Lo dieron por muerto y “resucitó” cuando estaba listo para la autopsia

Diagnosticar la muerte a veces no resulta muy fácil, cuando el cuerpo humano se ve afectado por la rigidez o la catalepsia. Un error puede costar caro. Médicos forenses de Oviedo, España, se disponían a practicar una autopsia a un “muerto”, y descubrieron que en realidad estaba vivo.

El “difunto resucitó” en la morgue, informó La Voz de Asturias el 7 de enero. Había sido declarado muerto por tres especialistas, el médico de turno nocturno, el médico del turno diurno y un tercero.

El hombre que volvió a la vida, citado como Gabriel Montoya Jiménez, de unos 50 años de edad, es un preso del Centro Penitenciario de Villabona, en Asturias.

El preso “resucitó” cuando estaba punto de ser parte de una autopsia. (Youtube)

Las autoridades relataron que el afectado la mañana del domingo no se presentó frente a la guardia durante el recuento diario. Los uniformados fueron en su búsqueda y lo descubrieron sentado en su celda, inerte.

No le detectaron el pulso vital, por lo que fue declarado muerto.

Se supo que desde el día anterior había manifestado signos de estar indispuesto.

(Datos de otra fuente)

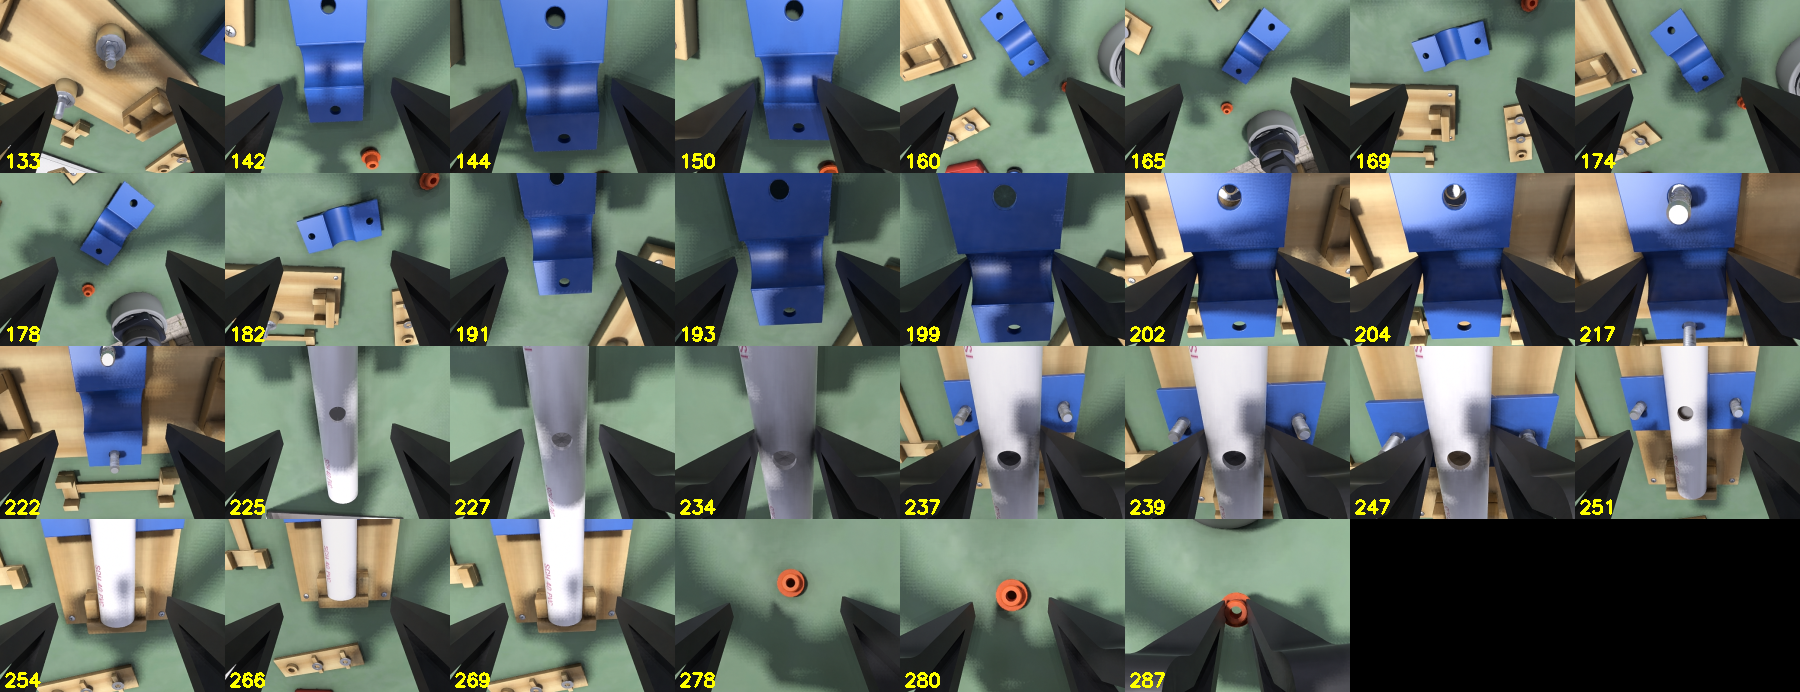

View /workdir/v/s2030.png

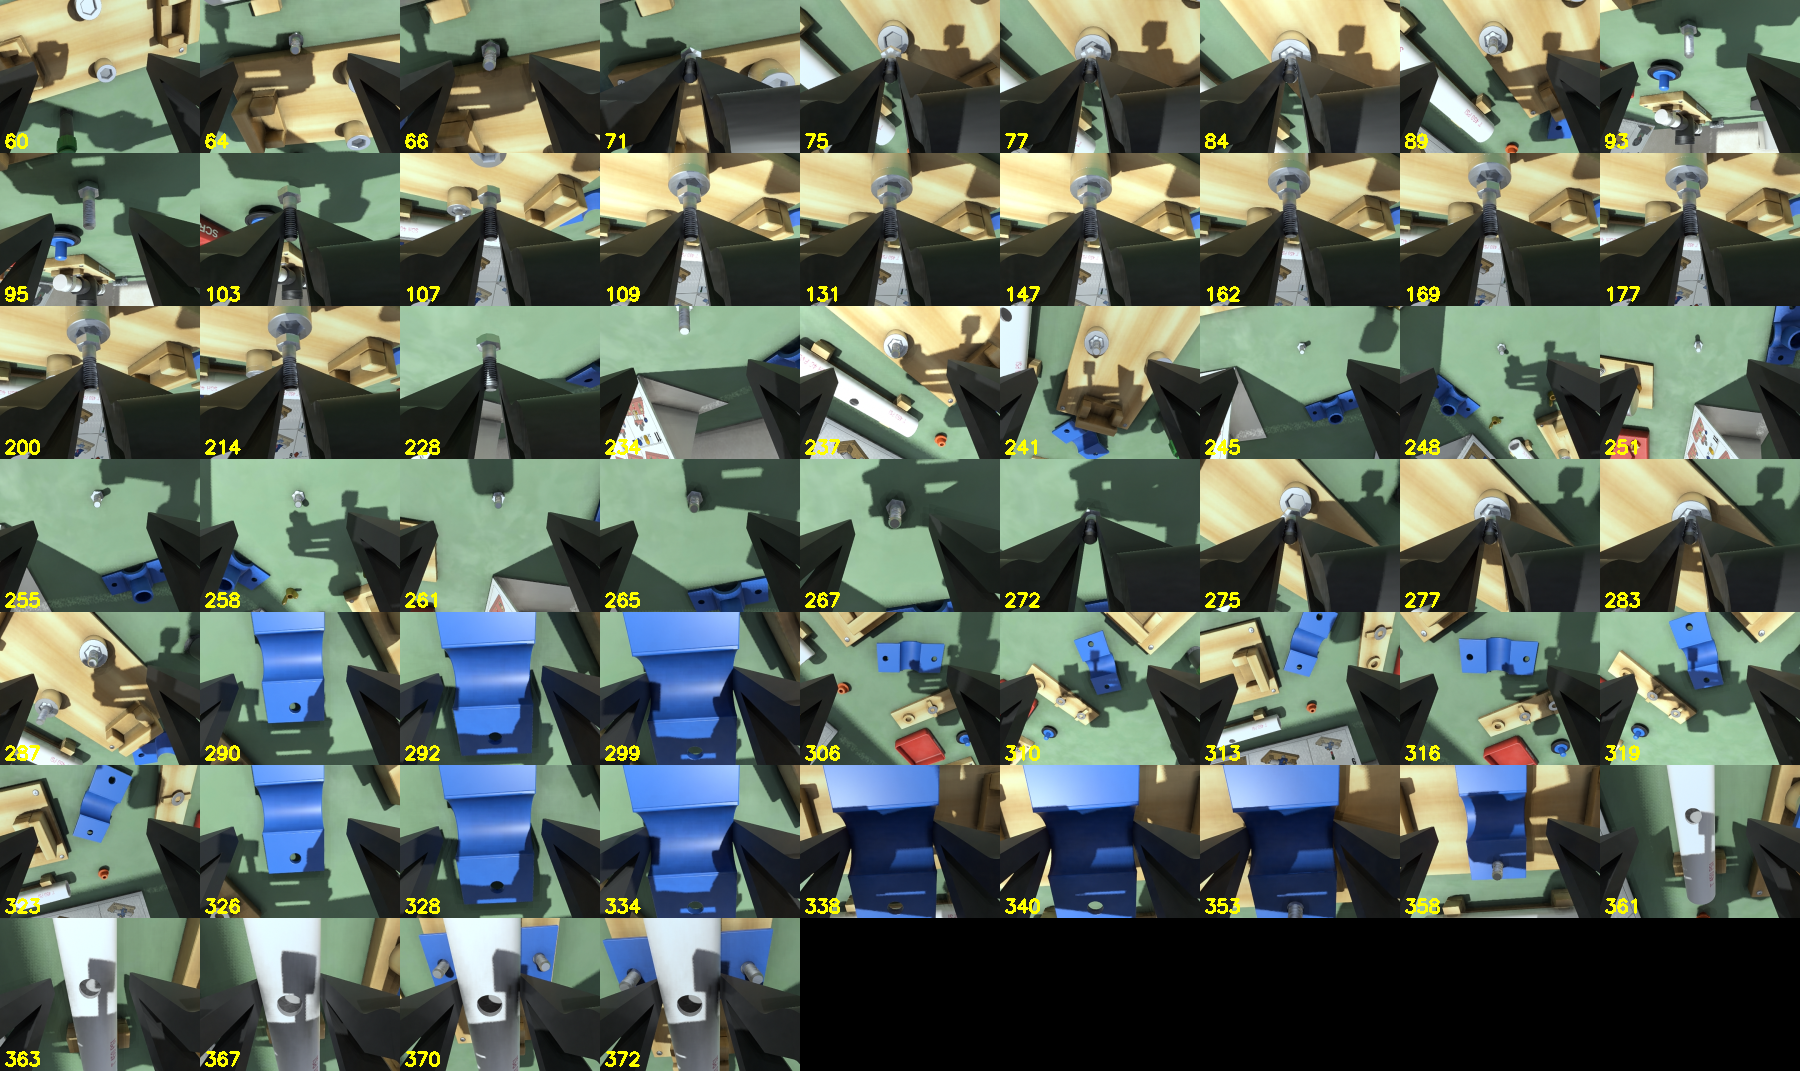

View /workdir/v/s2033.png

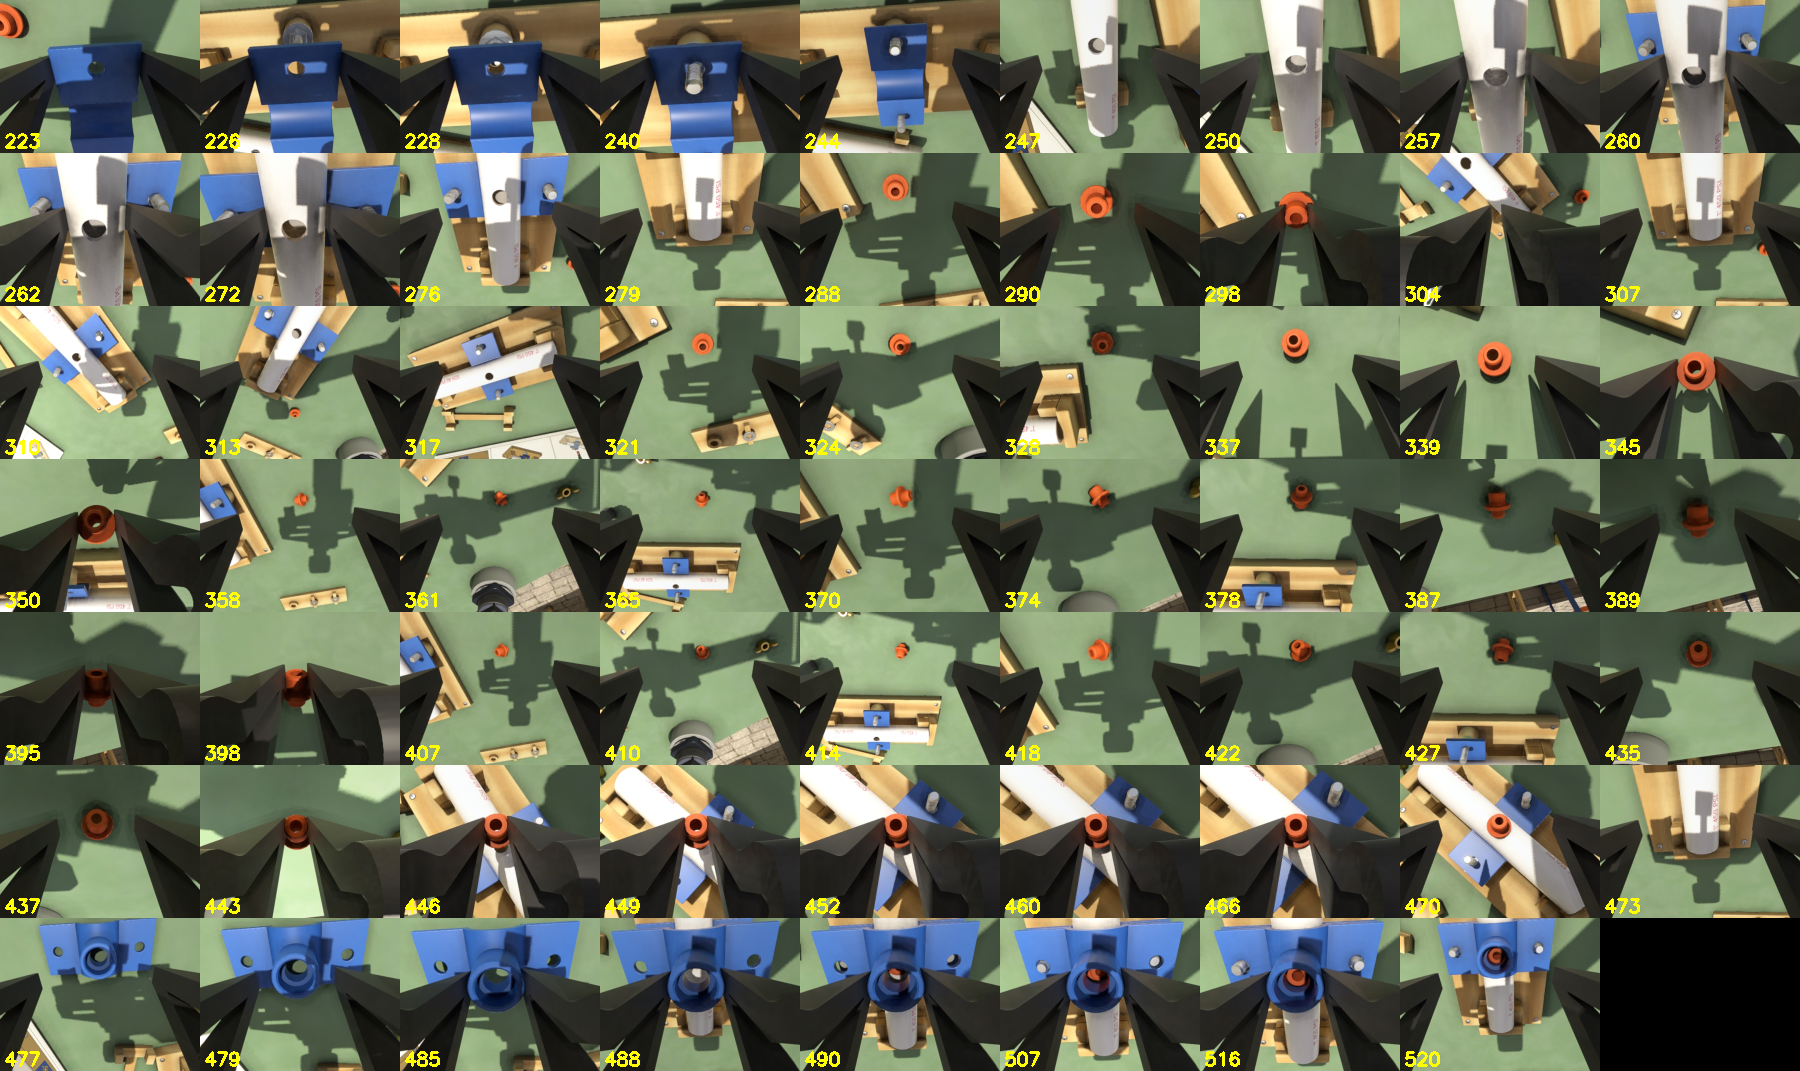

Centro Penitenciario Villabona (Voz de Asturias)

Las autoridades de la cárcel dieron un aviso al juzgado, quién procedió con la orden de traslado al Instituto de Medicina Legal de Oviedo.

Ya habían pasado dos horas cuando al preso lo metieron en una bolsa y lo llevaron donde lo esperaban los forenses para hacer la autopsia, informó El Mundo.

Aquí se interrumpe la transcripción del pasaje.